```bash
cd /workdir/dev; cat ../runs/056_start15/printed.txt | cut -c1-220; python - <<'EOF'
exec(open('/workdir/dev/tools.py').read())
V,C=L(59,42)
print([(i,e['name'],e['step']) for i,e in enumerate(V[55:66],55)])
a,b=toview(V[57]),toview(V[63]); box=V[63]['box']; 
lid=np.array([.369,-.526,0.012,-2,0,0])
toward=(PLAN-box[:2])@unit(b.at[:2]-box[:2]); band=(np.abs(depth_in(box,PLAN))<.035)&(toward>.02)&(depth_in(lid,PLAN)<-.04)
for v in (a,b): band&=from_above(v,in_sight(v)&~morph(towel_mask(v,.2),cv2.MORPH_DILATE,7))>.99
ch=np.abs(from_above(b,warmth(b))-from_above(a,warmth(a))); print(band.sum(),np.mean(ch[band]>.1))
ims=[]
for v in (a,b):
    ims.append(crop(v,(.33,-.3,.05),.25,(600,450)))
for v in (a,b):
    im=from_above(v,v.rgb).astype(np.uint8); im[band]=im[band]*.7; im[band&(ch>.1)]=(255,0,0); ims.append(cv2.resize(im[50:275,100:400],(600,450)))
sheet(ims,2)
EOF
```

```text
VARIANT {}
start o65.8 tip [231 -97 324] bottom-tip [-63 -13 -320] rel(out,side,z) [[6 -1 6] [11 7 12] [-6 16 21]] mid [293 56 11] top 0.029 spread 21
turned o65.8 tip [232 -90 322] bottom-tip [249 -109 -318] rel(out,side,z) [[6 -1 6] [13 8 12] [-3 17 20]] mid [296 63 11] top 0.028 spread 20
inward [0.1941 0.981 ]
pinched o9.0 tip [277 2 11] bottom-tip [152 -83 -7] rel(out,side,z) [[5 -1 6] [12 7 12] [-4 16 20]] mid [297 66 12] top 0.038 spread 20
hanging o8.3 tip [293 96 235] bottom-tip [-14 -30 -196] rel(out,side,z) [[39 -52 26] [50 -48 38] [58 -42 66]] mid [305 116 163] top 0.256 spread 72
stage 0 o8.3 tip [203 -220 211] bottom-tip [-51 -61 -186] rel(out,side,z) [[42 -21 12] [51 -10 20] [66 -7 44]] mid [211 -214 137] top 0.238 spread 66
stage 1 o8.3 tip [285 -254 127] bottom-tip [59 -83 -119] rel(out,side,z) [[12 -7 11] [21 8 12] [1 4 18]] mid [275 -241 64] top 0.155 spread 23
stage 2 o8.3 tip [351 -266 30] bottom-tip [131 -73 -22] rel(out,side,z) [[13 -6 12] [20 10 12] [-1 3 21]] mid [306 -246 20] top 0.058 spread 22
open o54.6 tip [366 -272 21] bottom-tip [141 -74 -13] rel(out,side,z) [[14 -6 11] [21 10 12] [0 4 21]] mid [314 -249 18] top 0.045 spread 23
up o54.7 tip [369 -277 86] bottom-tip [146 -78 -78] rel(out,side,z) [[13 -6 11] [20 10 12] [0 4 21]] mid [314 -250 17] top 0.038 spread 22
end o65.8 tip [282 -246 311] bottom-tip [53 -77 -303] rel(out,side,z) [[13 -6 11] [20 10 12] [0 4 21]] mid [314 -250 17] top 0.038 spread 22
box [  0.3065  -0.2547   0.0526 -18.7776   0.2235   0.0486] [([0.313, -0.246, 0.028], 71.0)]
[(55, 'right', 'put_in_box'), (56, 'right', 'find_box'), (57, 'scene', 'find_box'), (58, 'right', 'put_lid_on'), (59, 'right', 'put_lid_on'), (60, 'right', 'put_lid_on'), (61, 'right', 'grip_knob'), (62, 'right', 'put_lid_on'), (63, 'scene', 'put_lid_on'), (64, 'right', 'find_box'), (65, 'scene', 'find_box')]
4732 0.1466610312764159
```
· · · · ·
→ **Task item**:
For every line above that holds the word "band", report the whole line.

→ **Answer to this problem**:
toward=(PLAN-box[:2])@unit(b.at[:2]-box[:2]); band=(np.abs(depth_in(box,PLAN))<.035)&(toward>.02)&(depth_in(lid,PLAN)<-.04)
for v in (a,b): band&=from_above(v,in_sight(v)&~morph(towel_mask(v,.2),cv2.MORPH_DILATE,7))>.99
ch=np.abs(from_above(b,warmth(b))-from_above(a,warmth(a))); print(band.sum(),np.mean(ch[band]>.1))
    im=from_above(v,v.rgb).astype(np.uint8); im[band]=im[band]*.7; im[band&(ch>.1)]=(255,0,0); ims.append(cv2.resize(im[50:275,100:400],(600,450)))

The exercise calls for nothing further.